From: Brian Foster <bfoster@redhat.com>
To: Amir Goldstein <amir73il@gmail.com>
Cc: Dave Chinner <david@fromorbit.com>,
fstests <fstests@vger.kernel.org>,
linux-xfs <linux-xfs@vger.kernel.org>, Qu Wenruo <wqu@suse.com>,
Josef Bacik <josef@toxicpanda.com>
Subject: Re: [PATCH] generic: skip dm-log-writes tests on XFS v5 superblock filesystems
Date: Wed, 27 Feb 2019 08:23:02 -0500 [thread overview]
Message-ID: <20190227132302.GB49593@bfoster> (raw)

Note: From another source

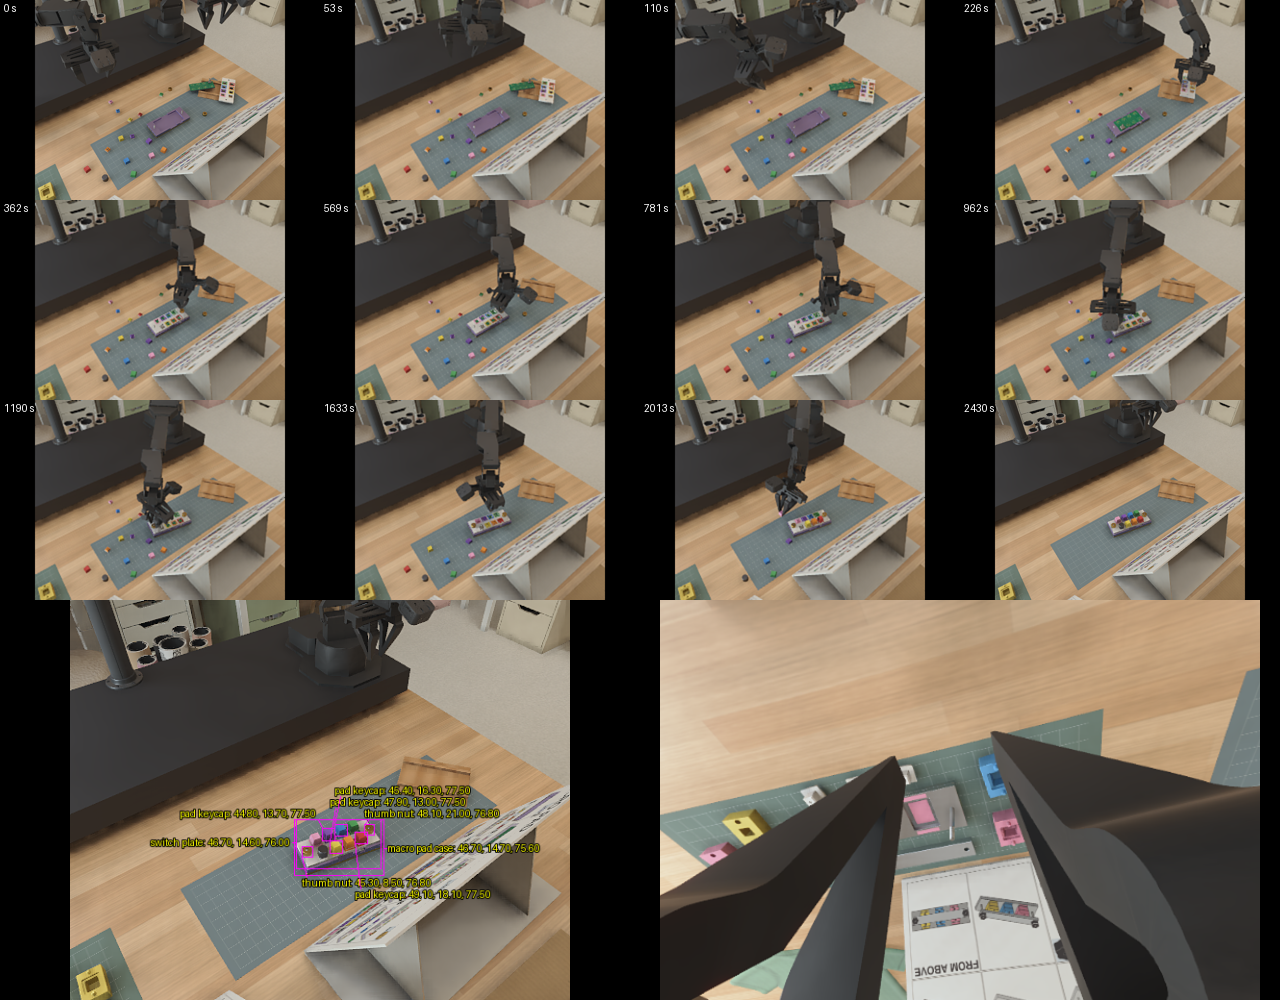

In-Reply-To: <CAOQ4uxgueAtF5o+Zjd+N0_h7784veL2FNd7-aB+33HWEN07gHg@mail.gmail.com>
On Wed, Feb 27, 2019 at 06:06:57AM +0200, Amir Goldstein wrote:
> On Wed, Feb 27, 2019 at 1:22 AM Dave Chinner <david@fromorbit.com> wrote:
> >
> > On Tue, Feb 26, 2019 at 11:10:02PM +0200, Amir Goldstein wrote:
> > > On Tue, Feb 26, 2019 at 8:14 PM Brian Foster <bfoster@redhat.com> wrote:
> > > >
> > > > The dm-log-writes mechanism runs a workload against a filesystem,
> > > > tracks underlying FUAs and restores the filesystem to various points
> > > > in time based on FUA marks. This allows fstests to check fs
> > > > consistency at various points and verify log recovery works as
> > > > expected.
> > > >
> > >
> > > Inaccurate. generic/482 restores to FUA points.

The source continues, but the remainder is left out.